Keempat, APBDes menghadapi persoalan
rendahnya sumber-sumber dan besarnya penerimaan sehingga APBDes bukan menjadi
alat yang penting untuk mewujudkan keadilan sosial dan kesejahteraan masyarakat
pedesaan. Sumber pendapatan asli desa dari kekayaan desa sangat kecil dan
terutama berasal dari tanah yang dipakai untuk lungguh dan sarana umum seperti
kuburan, jalan dan tempat ibadah. Tanah kas desa untuk anggaran operasional
desa juga tidak memadai.
Kelima, buruknya APBDes berkaitan
dengan kurangnya payung hukum kuat yang mendorong terwudnya tata pemerintahan
yang baik.
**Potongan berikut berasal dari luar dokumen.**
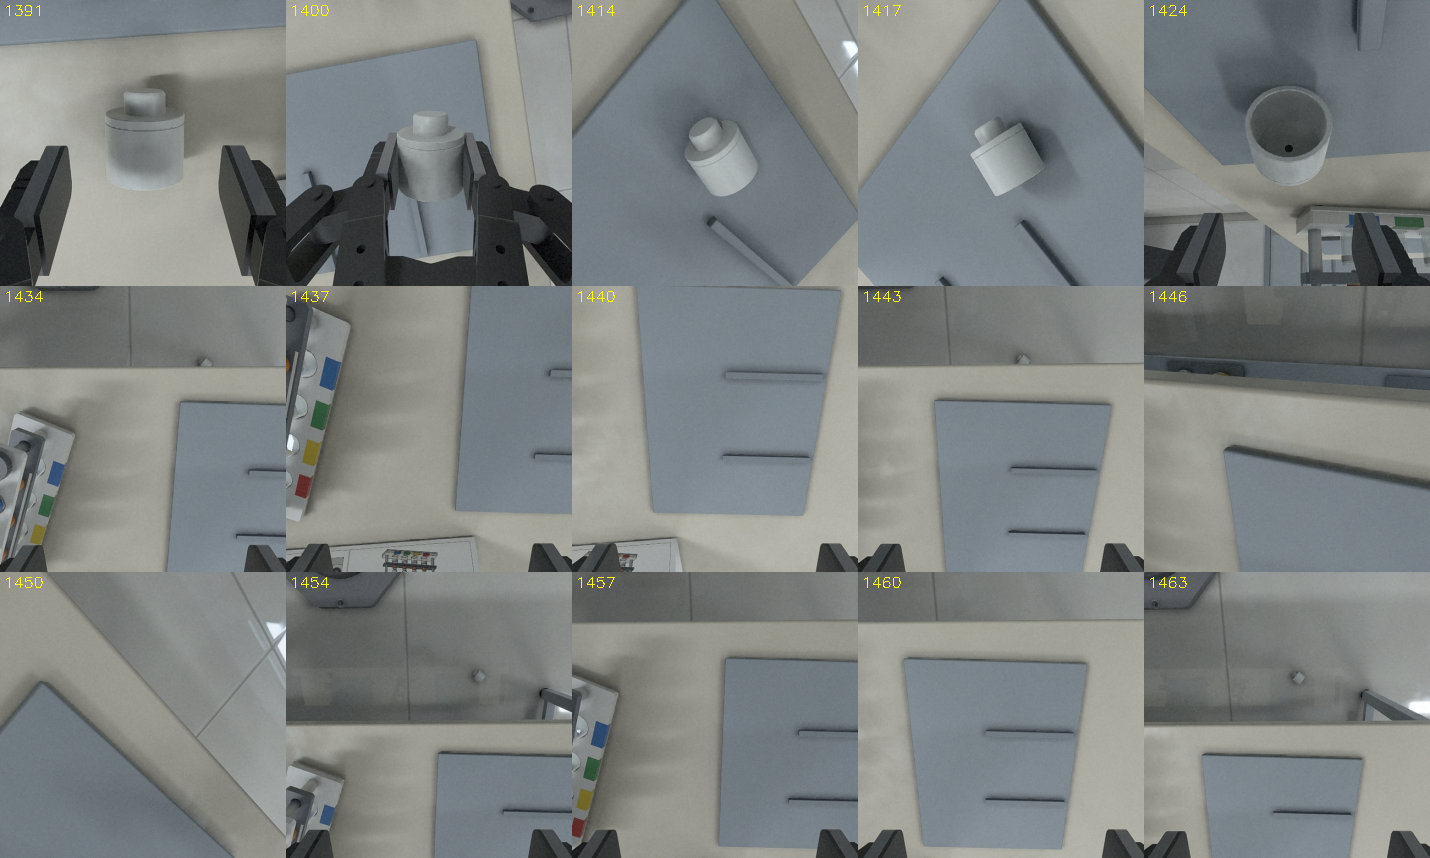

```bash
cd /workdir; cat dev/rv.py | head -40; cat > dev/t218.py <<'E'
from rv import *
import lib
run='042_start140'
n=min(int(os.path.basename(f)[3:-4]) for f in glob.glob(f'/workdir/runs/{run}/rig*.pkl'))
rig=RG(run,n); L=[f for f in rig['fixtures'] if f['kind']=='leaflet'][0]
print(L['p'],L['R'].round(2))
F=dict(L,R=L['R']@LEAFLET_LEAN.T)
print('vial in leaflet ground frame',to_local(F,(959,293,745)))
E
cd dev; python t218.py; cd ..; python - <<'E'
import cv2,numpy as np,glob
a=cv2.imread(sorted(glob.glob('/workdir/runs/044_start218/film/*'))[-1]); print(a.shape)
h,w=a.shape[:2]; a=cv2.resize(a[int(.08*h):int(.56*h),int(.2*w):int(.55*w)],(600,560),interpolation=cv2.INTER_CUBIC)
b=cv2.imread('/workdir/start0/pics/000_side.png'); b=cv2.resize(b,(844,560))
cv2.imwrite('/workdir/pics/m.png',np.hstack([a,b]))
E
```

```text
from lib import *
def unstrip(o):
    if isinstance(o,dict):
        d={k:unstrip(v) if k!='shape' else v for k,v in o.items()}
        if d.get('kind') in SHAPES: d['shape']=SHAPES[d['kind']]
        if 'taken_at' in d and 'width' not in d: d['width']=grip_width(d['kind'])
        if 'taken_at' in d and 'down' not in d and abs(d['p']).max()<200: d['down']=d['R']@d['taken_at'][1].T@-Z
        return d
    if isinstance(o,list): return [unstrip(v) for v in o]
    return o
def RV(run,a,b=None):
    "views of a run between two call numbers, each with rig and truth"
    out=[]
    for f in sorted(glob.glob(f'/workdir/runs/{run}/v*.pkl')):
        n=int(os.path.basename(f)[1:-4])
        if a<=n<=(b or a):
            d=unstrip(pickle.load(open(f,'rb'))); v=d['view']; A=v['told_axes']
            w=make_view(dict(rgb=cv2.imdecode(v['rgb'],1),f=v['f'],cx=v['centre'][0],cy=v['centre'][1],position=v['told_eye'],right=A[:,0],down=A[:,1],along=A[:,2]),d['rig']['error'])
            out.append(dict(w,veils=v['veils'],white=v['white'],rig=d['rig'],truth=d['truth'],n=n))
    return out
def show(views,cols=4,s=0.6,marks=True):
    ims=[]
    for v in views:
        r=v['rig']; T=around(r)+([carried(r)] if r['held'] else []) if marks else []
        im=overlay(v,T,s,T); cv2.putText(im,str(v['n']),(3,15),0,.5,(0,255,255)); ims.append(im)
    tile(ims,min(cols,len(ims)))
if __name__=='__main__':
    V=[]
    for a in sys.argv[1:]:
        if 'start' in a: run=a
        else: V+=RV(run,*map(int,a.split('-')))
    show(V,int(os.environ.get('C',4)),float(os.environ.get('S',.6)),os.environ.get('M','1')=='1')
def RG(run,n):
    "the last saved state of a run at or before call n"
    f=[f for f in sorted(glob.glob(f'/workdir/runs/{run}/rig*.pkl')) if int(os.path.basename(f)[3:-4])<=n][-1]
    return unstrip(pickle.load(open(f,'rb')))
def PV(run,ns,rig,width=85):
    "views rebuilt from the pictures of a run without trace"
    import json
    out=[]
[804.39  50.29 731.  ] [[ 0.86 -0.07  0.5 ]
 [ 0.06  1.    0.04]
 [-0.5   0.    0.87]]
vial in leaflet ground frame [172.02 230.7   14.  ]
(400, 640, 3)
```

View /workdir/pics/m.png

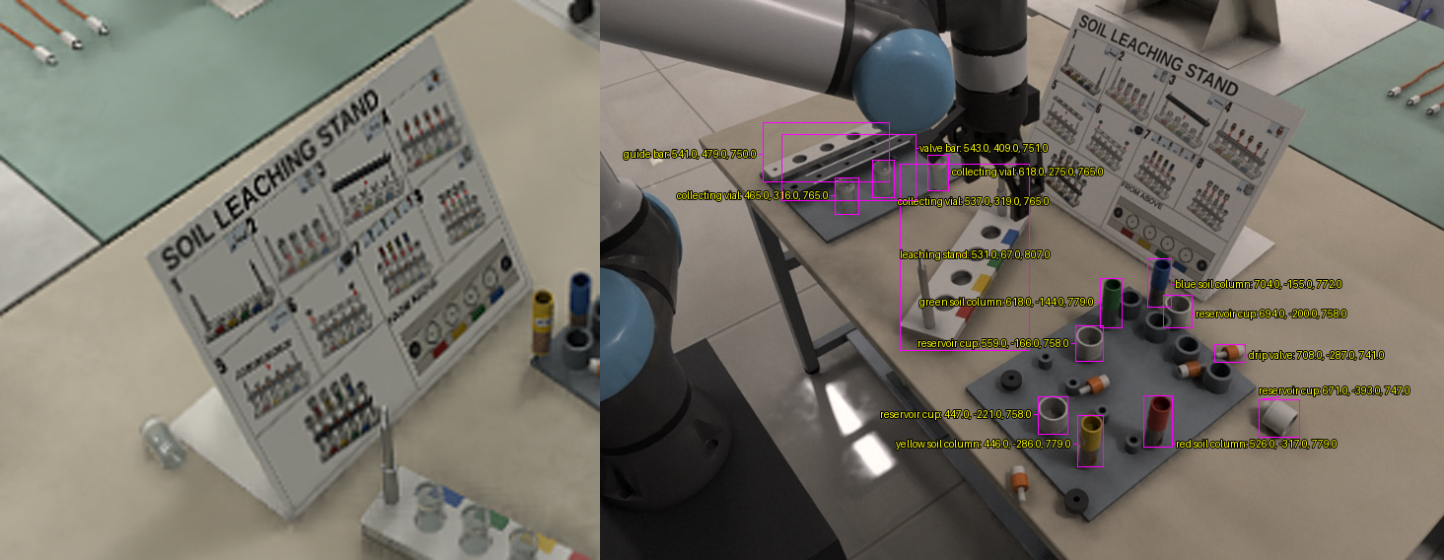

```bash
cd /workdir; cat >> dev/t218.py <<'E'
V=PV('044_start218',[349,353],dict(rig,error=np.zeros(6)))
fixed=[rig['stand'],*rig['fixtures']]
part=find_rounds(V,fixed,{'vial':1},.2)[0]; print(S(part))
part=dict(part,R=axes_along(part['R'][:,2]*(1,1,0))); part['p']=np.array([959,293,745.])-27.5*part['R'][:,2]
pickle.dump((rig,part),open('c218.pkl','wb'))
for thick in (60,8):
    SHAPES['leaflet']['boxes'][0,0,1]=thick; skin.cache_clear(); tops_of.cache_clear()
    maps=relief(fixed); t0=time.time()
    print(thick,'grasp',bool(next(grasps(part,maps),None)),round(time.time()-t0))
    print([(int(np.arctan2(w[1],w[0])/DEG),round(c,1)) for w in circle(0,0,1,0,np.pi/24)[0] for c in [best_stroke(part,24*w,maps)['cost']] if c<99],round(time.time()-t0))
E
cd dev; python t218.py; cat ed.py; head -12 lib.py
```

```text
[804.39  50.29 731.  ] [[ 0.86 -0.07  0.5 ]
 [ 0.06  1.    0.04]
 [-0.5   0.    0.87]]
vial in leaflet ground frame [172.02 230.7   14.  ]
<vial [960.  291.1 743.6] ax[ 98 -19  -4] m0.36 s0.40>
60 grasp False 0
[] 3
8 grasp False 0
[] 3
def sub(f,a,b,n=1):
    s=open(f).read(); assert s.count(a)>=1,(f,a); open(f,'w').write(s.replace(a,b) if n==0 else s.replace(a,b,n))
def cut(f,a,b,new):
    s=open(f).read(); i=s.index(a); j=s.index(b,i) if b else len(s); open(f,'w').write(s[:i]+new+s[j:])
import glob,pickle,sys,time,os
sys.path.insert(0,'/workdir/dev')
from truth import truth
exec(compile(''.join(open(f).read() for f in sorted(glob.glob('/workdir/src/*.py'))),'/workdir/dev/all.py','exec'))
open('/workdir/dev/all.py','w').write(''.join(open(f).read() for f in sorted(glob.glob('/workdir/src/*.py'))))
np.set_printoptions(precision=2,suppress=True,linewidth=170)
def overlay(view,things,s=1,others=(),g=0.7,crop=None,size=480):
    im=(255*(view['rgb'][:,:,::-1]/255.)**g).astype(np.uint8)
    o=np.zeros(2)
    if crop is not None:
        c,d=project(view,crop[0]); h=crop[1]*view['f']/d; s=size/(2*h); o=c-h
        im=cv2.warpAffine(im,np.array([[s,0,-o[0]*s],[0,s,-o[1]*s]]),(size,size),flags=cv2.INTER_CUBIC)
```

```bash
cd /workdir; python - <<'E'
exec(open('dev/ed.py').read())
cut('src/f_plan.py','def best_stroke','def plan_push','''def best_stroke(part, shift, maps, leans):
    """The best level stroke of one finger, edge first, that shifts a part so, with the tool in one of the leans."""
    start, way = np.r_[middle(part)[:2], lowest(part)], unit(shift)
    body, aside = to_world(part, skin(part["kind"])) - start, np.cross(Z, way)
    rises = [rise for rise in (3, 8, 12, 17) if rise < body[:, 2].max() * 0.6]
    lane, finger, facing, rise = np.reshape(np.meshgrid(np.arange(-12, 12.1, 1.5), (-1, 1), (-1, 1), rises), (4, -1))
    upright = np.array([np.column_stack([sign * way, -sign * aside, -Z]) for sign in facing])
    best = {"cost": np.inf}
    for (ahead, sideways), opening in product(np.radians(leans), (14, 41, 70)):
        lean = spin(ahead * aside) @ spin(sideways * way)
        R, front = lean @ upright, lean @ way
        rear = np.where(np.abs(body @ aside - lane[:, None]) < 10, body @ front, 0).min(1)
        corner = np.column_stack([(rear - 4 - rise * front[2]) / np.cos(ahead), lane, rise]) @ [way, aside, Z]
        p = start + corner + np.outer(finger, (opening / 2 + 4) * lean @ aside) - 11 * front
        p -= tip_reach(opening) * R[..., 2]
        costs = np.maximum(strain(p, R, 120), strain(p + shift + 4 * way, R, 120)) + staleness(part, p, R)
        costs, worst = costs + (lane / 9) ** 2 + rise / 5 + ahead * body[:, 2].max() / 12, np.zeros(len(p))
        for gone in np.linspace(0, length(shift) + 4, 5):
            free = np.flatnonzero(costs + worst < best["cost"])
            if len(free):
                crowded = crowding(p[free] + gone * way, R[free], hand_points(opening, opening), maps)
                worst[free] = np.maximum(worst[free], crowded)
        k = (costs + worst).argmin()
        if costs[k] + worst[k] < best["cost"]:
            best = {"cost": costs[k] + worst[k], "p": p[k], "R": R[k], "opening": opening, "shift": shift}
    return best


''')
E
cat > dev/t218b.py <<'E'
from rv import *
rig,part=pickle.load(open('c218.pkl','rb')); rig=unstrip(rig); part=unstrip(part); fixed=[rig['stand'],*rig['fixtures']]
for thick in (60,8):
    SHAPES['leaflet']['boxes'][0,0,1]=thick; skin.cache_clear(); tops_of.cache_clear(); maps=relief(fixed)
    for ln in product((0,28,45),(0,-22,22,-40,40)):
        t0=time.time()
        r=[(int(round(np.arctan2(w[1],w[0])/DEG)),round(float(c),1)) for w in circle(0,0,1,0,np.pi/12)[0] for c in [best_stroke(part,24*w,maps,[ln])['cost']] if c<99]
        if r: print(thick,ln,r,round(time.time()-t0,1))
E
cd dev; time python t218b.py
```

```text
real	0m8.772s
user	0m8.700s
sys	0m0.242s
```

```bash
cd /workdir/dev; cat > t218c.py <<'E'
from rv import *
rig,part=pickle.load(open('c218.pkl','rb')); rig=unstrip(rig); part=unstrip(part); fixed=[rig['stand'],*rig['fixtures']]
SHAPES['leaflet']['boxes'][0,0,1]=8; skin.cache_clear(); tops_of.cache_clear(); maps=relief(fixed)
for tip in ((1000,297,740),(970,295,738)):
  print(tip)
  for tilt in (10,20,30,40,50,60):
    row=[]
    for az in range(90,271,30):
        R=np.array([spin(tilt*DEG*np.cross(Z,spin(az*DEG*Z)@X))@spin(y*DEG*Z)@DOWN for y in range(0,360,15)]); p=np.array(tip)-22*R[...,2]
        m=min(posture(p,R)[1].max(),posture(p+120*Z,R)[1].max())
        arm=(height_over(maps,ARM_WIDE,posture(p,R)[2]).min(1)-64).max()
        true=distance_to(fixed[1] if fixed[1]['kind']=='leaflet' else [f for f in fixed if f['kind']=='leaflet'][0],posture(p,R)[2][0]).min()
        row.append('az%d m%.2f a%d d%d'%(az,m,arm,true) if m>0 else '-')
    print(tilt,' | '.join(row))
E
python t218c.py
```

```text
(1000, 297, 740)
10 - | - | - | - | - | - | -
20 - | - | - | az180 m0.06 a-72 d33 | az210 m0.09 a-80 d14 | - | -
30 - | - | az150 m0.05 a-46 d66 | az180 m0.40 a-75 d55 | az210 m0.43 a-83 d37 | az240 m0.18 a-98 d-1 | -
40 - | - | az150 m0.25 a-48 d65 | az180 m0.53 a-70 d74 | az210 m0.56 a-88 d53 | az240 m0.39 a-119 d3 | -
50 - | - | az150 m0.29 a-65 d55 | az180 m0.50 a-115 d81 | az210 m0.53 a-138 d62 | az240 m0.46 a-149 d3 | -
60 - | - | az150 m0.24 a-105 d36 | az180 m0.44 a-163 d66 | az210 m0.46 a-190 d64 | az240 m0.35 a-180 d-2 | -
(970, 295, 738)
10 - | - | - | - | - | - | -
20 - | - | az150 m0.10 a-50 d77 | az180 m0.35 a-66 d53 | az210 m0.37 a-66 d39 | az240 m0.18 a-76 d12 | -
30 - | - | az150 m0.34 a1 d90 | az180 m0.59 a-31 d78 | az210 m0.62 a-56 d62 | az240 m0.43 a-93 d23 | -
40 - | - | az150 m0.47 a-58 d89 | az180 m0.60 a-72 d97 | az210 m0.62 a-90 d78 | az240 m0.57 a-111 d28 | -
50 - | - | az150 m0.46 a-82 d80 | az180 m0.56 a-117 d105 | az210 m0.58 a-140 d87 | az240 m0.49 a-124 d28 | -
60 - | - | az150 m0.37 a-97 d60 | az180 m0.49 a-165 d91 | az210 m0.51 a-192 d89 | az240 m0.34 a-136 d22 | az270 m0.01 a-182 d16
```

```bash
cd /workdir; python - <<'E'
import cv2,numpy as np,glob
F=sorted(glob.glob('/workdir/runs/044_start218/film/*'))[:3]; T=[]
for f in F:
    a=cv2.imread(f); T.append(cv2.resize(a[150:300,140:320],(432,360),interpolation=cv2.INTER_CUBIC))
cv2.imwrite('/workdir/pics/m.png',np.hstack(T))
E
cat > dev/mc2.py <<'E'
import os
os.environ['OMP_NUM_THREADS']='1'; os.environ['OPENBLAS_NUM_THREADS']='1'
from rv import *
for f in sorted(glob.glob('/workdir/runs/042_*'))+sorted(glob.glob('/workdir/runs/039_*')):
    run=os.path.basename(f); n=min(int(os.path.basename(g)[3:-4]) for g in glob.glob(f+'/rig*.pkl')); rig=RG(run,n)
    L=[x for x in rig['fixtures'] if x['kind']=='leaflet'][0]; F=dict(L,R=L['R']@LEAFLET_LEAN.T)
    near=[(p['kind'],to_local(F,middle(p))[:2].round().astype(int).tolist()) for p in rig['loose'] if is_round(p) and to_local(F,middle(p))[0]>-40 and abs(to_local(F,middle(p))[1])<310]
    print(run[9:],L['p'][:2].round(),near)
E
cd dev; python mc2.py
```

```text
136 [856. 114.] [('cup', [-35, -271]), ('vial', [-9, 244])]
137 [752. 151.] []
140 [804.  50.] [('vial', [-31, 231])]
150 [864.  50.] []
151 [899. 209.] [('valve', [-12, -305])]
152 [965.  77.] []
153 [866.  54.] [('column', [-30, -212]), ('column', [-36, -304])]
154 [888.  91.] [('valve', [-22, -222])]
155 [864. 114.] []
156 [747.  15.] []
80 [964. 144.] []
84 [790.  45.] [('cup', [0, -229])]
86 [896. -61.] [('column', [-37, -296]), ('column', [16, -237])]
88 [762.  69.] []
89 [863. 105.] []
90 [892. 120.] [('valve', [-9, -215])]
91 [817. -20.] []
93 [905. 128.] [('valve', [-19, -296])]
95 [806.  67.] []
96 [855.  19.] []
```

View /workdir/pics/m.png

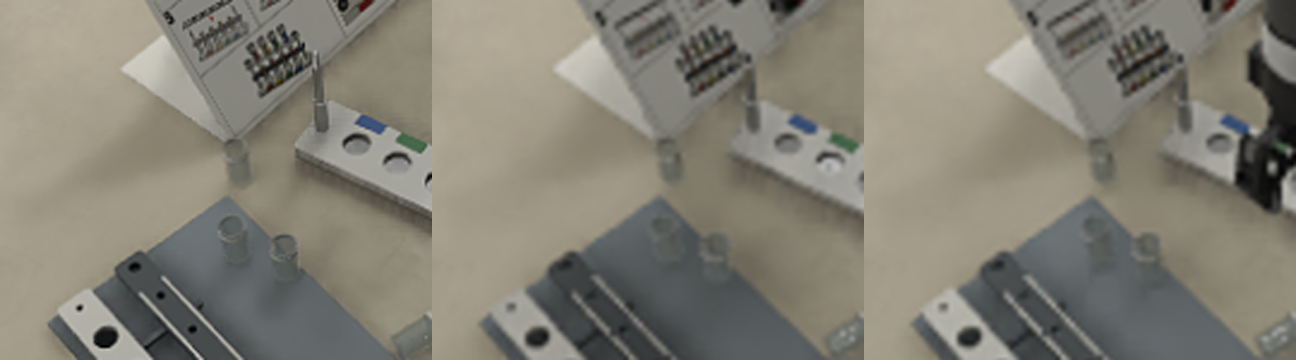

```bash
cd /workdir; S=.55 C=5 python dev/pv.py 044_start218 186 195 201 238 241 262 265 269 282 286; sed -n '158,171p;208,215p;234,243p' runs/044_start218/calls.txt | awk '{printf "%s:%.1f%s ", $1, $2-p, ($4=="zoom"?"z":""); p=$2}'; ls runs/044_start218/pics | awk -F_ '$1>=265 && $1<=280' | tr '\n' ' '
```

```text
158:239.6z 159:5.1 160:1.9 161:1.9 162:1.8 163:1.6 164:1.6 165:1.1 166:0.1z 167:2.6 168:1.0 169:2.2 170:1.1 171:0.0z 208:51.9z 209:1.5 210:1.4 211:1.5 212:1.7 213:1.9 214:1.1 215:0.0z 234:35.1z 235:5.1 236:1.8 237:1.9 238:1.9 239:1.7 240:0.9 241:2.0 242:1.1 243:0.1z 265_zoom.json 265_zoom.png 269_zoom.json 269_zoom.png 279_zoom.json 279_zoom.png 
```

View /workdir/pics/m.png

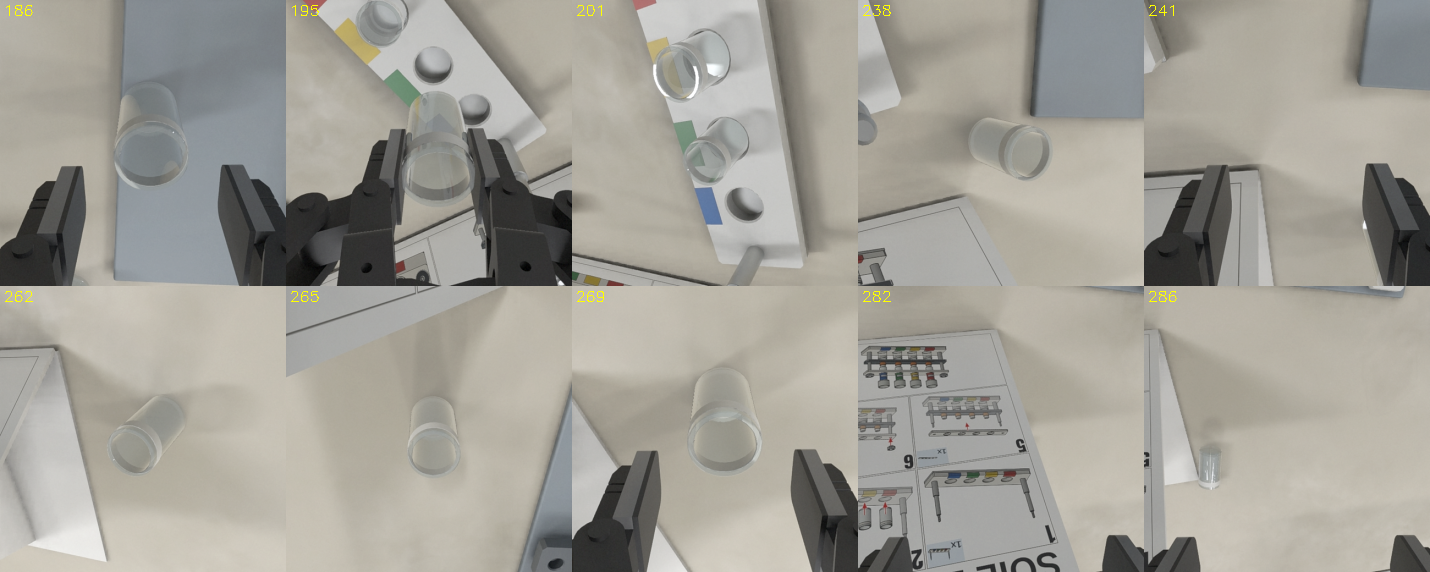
APBDes memperlukan peraturan desa (PERDES) yang mengatur tata
laksana penyusunan yang mengindahkan bukan hanya aspek teknokrasi tetapi juga
ligitimasi masyarakat, dan kesesuaian dengan visi, misi dan program pemerintah
desa jangka pendek dan panjang . Demikian pula diperlukan payung hukum yang
pasti dari peraturan daerah yang menjamin adanya perimbangan keuangan yang adil
dan mendorong pemerintahan desa dapat menjalankan fungsi penyelenggaraan
pemerintahan secara mandiri. Masalah itu patut dikaji lebih tentang pentingnya
payung hukum yang tepat.
Dari beberapa persoalan diatas buku
panduan pelatihan APBDes partisipatif ini disusun untuk melatih antara lain
anggota BPD, aparat pemerintahan, tokoh masyarakat, pengurus lembaga-lembaga
yang ada didesa dengan harapan akan tumbuhnya kesadaran kritis di kalangan
masyarakat dalam pemerintahan desa tentang pentingnya proses partisipatif dan
meningkatkan ketrampilan mereka dalam penyusunan APBDes.
Bahwa kebutuhan pelatihan di setiap desa
tidaklah sama sehingga memang modul ini tidak diniatkan untuk menyeragamkan
pelatihan di setiap desa, sehingga dalam menggunakan modul inipun tidak harus
digunakan secara runtut, topik demi topik dari tahap pertama hingga akhir
sehingga fasilitator bebas memilih dari topik dan tahap mana akan memulai
pelatihan. Selain itu dalam menggunakan modul ini haruslah memperhatikan
dinamika kebutuhan masyarakat desa setempat.